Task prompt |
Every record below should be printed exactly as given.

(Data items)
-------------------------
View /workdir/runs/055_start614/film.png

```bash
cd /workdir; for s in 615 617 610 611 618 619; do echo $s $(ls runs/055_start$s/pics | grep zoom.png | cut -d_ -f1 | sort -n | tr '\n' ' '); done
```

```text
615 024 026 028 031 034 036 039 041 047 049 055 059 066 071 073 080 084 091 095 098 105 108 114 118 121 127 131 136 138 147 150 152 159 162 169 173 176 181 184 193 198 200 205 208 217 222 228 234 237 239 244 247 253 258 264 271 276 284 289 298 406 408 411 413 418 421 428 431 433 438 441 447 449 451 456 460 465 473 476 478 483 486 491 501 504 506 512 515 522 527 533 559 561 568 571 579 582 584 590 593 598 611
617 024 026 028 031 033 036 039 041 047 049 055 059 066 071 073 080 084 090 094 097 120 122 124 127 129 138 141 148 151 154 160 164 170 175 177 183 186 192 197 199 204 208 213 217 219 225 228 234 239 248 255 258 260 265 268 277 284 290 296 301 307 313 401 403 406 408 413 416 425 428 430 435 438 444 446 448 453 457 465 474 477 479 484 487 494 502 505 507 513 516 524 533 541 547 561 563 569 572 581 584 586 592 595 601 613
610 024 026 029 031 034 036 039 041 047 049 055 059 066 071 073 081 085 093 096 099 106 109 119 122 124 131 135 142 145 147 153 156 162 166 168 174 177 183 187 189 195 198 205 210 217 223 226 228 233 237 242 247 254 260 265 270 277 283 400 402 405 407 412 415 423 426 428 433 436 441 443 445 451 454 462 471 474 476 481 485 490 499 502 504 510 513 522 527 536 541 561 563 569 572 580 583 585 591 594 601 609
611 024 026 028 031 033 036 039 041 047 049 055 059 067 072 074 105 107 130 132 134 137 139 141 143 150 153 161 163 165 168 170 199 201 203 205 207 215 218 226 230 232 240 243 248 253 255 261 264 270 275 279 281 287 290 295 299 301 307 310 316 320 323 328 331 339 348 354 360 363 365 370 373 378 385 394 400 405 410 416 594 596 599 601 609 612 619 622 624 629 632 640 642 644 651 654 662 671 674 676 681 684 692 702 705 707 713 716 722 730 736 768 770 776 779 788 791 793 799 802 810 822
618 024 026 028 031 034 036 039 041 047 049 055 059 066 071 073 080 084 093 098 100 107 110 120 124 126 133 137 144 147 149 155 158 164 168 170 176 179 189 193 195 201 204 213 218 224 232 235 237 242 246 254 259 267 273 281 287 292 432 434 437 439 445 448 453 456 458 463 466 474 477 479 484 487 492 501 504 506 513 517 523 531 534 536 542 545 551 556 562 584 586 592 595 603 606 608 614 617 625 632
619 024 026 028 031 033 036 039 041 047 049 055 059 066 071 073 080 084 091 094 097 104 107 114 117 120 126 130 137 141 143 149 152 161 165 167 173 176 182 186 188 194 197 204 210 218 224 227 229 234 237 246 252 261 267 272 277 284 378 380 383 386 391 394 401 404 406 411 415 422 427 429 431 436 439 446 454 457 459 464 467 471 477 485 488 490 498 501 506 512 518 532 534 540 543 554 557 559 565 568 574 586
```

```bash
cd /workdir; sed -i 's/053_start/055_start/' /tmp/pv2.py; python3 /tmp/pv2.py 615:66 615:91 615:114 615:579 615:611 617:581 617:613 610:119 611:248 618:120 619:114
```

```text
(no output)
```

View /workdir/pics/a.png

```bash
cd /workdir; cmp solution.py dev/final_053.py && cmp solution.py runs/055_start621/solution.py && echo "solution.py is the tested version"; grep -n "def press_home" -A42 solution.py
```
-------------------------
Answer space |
View /workdir/runs/055_start614/film.png

```bash
cd /workdir; for s in 615 617 610 611 618 619; do echo $s $(ls runs/055_start$s/pics | grep zoom.png | cut -d_ -f1 | sort -n | tr '\n' ' '); done
```

```text
615 024 026 028 031 034 036 039 041 047 049 055 059 066 071 073 080 084 091 095 098 105 108 114 118 121 127 131 136 138 147 150 152 159 162 169 173 176 181 184 193 198 200 205 208 217 222 228 234 237 239 244 247 253 258 264 271 276 284 289 298 406 408 411 413 418 421 428 431 433 438 441 447 449 451 456 460 465 473 476 478 483 486 491 501 504 506 512 515 522 527 533 559 561 568 571 579 582 584 590 593 598 611
617 024 026 028 031 033 036 039 041 047 049 055 059 066 071 073 080 084 090 094 097 120 122 124 127 129 138 141 148 151 154 160 164 170 175 177 183 186 192 197 199 204 208 213 217 219 225 228 234 239 248 255 258 260 265 268 277 284 290 296 301 307 313 401 403 406 408 413 416 425 428 430 435 438 444 446 448 453 457 465 474 477 479 484 487 494 502 505 507 513 516 524 533 541 547 561 563 569 572 581 584 586 592 595 601 613
610 024 026 029 031 034 036 039 041 047 049 055 059 066 071 073 081 085 093 096 099 106 109 119 122 124 131 135 142 145 147 153 156 162 166 168 174 177 183 187 189 195 198 205 210 217 223 226 228 233 237 242 247 254 260 265 270 277 283 400 402 405 407 412 415 423 426 428 433 436 441 443 445 451 454 462 471 474 476 481 485 490 499 502 504 510 513 522 527 536 541 561 563 569 572 580 583 585 591 594 601 609
611 024 026 028 031 033 036 039 041 047 049 055 059 067 072 074 105 107 130 132 134 137 139 141 143 150 153 161 163 165 168 170 199 201 203 205 207 215 218 226 230 232 240 243 248 253 255 261 264 270 275 279 281 287 290 295 299 301 307 310 316 320 323 328 331 339 348 354 360 363 365 370 373 378 385 394 400 405 410 416 594 596 599 601 609 612 619 622 624 629 632 640 642 644 651 654 662 671 674 676 681 684 692 702 705 707 713 716 722 730 736 768 770 776 779 788 791 793 799 802 810 822
618 024 026 028 031 034 036 039 041 047 049 055 059 066 071 073 080 084 093 098 100 107 110 120 124 126 133 137 144 147 149 155 158 164 168 170 176 179 189 193 195 201 204 213 218 224 232 235 237 242 246 254 259 267 273 281 287 292 432 434 437 439 445 448 453 456 458 463 466 474 477 479 484 487 492 501 504 506 513 517 523 531 534 536 542 545 551 556 562 584 586 592 595 603 606 608 614 617 625 632
619 024 026 028 031 033 036 039 041 047 049 055 059 066 071 073 080 084 091 094 097 104 107 114 117 120 126 130 137 141 143 149 152 161 165 167 173 176 182 186 188 194 197 204 210 218 224 227 229 234 237 246 252 261 267 272 277 284 378 380 383 386 391 394 401 404 406 411 415 422 427 429 431 436 439 446 454 457 459 464 467 471 477 485 488 490 498 501 506 512 518 532 534 540 543 554 557 559 565 568 574 586
```

```bash
cd /workdir; sed -i 's/053_start/055_start/' /tmp/pv2.py; python3 /tmp/pv2.py 615:66 615:91 615:114 615:579 615:611 617:581 617:613 610:119 611:248 618:120 619:114
```

```text
(no output)
```

View /workdir/pics/a.png

```bash
cd /workdir; cmp solution.py dev/final_053.py && cmp solution.py runs/055_start621/solution.py && echo "solution.py is the tested version"; grep -n "def press_home" -A42 solution.py
```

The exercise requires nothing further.